The measures can be applied both before the deployment (i.e., during development) and after the deployment of ADM systems: for this reason, we believe that the proposed approach can be useful to a variety of stakeholders for assessing the risk of discriminations, including the creators or commissioners of the system, researchers, policymakers, regulators, certification or audit authorities. Assessments should prompt taking appropriate action to prevent adverse effects.

10

The paper is organized as follows: in Section 2 we lay the theoretical foundations of our proposal, followed in Section 3 by the explanation of three imbalance measures and an example of their application. In Section 4 we explain how this research contributes to the literature of algorithm bias and fairness, while in Section 5 we briefly report on the relations to the most recent policy efforts in Europe for regulating ADM systems. We conclude in Section 6 with a discussion of the limitations and share our roadmap for future work.

2.  Data imbalance as risk factor of discriminations by automated decision making systems

 

11

The ADM systems described in the previous section systematically discriminate against certain groups of individuals because of imbalances in the input data. For this reason, we consider data imbalance as a risk factor and we propose measures to address it. This proposal has its foundations in software quality and risk management standards.

12

The cornerstone of the conceptual model is the series of standards ISO/IEC 25000:2014 Software Engineering — Software Product Quality Requirements and Evaluation (SQuaRE) [29]. SQuaRE includes quality modeling and measurements of software products, [3] data and software services. According to the philosophy and organization of this family of standards, quality is categorized into one or more quantifiable characteristics and sub-characteristics. For example, the standard ISO/IEC 25010:2011 formalizes the product quality model as composed of eight characteristics, which are further subdivided into sub-characteristics. Each (sub) characteristic relates to static properties of software and dynamic properties of the computer system [4]. An example of product quality characteristics is reliability, and one of its sub-characteristics is maturity [5]. Characteristics and sub-characteristics can be quantified by measurable properties of the software. For example, “failure” is a dynamic property of the software, and the number of failures is a quality measure element, which is used to measure maturity in terms of mean time between failures [6]. Reliability is quantified through the measures of its sub-characteristics.

13

Similar to product quality, data quality in ISO/IEC 25012:2008 is categorized into 15 characteristics, such as completeness, efficiency, recoverability. Each of these characteristics is quantifiable through measures of quality-related properties, defined in ISO/IEC 25024:2015. The characteristics can belong either to the “Inherent” point of view if dependent only on the data themselves, such as completeness. Alternatively, they can belong to the “System-dependent” point of view, such as recoverability. They can also belong to both, such as efficiency.
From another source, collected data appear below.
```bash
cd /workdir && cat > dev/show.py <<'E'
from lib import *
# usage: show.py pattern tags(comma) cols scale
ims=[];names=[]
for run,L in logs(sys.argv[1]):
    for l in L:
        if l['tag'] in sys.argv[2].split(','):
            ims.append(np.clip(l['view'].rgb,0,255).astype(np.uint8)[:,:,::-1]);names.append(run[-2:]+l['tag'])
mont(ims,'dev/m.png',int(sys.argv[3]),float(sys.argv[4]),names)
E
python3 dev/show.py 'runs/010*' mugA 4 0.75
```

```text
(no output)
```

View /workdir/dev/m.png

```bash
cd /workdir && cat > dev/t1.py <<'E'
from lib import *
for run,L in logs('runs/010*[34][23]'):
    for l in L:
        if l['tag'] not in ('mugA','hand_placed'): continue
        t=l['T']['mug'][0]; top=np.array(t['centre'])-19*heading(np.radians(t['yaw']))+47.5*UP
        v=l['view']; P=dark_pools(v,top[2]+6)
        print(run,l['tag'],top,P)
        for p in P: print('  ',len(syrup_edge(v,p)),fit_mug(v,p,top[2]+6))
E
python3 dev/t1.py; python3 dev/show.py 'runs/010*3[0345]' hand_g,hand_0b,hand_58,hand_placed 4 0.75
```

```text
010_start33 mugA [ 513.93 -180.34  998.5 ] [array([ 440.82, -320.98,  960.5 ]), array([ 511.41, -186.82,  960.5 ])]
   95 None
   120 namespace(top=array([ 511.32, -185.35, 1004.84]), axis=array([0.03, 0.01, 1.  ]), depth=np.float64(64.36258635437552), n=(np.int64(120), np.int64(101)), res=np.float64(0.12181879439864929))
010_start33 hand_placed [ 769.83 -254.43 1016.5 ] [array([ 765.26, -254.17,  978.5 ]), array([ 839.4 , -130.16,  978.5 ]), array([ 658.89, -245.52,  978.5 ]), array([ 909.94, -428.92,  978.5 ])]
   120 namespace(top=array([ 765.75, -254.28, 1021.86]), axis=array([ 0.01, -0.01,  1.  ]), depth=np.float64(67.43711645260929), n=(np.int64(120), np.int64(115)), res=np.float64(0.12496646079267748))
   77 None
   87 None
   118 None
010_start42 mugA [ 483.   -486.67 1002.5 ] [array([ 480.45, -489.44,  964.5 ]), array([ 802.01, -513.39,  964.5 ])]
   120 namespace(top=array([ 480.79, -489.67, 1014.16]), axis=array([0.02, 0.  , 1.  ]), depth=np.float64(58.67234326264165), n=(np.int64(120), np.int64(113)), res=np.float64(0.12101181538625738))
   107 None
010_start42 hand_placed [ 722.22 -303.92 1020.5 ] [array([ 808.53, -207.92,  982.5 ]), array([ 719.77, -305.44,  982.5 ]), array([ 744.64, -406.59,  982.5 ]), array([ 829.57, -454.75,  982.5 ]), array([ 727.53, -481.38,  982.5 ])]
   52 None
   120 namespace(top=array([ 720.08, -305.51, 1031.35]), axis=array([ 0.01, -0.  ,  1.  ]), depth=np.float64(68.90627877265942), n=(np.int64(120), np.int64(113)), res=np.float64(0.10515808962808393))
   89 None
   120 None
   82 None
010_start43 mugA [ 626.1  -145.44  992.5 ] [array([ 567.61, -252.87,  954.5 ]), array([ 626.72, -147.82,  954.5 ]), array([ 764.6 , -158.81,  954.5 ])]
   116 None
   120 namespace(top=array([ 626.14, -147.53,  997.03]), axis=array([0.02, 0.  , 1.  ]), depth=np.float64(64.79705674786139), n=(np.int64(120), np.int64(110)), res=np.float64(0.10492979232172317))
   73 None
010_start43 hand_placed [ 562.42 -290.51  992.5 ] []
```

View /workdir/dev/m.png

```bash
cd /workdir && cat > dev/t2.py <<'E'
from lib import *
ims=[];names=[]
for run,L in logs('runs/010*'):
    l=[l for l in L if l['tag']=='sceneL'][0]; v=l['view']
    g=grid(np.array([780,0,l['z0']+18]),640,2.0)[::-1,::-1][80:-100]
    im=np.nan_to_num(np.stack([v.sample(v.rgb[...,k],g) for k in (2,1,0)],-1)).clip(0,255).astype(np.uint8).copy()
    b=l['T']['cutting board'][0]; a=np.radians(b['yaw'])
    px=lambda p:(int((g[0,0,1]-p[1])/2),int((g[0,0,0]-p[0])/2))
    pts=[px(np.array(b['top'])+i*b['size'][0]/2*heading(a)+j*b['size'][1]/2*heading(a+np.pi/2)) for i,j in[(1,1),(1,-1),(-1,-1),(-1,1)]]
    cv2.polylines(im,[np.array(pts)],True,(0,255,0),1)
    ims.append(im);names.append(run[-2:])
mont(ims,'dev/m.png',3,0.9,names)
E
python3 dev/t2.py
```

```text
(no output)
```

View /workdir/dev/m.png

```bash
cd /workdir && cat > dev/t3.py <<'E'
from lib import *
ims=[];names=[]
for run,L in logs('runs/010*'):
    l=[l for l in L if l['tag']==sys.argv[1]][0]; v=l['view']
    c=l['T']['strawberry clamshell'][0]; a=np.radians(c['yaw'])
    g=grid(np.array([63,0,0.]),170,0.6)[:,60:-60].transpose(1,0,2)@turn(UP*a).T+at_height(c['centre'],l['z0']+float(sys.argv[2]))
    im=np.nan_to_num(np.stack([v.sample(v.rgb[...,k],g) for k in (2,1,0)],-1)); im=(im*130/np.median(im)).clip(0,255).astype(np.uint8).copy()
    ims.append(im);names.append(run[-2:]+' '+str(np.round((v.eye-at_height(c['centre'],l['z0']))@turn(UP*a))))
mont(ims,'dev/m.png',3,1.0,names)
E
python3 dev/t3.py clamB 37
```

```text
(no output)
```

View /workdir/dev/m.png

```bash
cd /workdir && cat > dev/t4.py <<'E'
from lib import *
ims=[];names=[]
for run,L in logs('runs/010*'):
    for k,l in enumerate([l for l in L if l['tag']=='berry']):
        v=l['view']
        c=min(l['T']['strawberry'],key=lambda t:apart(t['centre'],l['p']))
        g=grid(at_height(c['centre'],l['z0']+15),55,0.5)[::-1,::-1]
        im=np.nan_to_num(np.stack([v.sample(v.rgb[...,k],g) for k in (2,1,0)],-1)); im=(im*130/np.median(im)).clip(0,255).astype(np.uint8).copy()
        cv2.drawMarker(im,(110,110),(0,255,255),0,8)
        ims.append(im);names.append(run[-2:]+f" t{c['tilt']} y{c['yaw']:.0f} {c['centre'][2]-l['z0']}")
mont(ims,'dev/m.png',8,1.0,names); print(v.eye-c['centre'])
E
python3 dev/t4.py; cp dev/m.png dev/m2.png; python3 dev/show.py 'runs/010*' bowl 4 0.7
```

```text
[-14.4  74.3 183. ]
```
Data imbalance is not a characteristic of data quality in ISO/IEC 25012:2008, however the SQuaRE standards have a structure which fits our purpose, and it defines a principle that is relevant in our context, which is the propagation principle. This principle entails that the quality of the software product, service and data would affect the quality in use and would thus have consequences for the users of a software system [7]. Figure 1 represents how this chain of effects is formalized in SQuaRE. In the realm of data quality, a simplification of this concept is the GIGO principle, which is the “garbage in, garbage out” principle. In other words, data that is outdated, inaccurate and incomplete make the output of the software unreliable.

14

We apply this principle to data imbalance because it can cause biased software outputs that negatively affect the final users, in the same way bad data quality affects the quality in use and thus has an impact on the final users. As a result, data imbalance can cause biased software outputs negatively affecting the final users. In fact, imbalanced datasets may lead to imbalanced results, which in the context of ADM means differentiation of products, information and services based on personal characteristics. In specific applications such as wages, insurance, education, working positions, tariffs, etc. such differentiations can lead to unjustified unequal treatment or discrimination. For this reason data imbalance shall be considered as a risk factor in all those ADM systems that rely on historical data and operate in relevant aspects of the lives of individuals.

15

The second conceptual pillar of the proposal is the ISO 31000:2018 standard [31] which identifies guiding principles for risk management. The proposal consists of a framework for integrating risk management into organizational contexts, and a process for managing risks at “strategic, operational, program or project levels”. In the context of this discussion, data imbalance shall be explicitly taken into account within the risk management process, which we reproduce from the standard in Figure 2. Risk assessment is therefore at the center of our proposal. The process consists of risk identification, analysis and evaluation. Here, we briefly describe them and specify the relation with our approach.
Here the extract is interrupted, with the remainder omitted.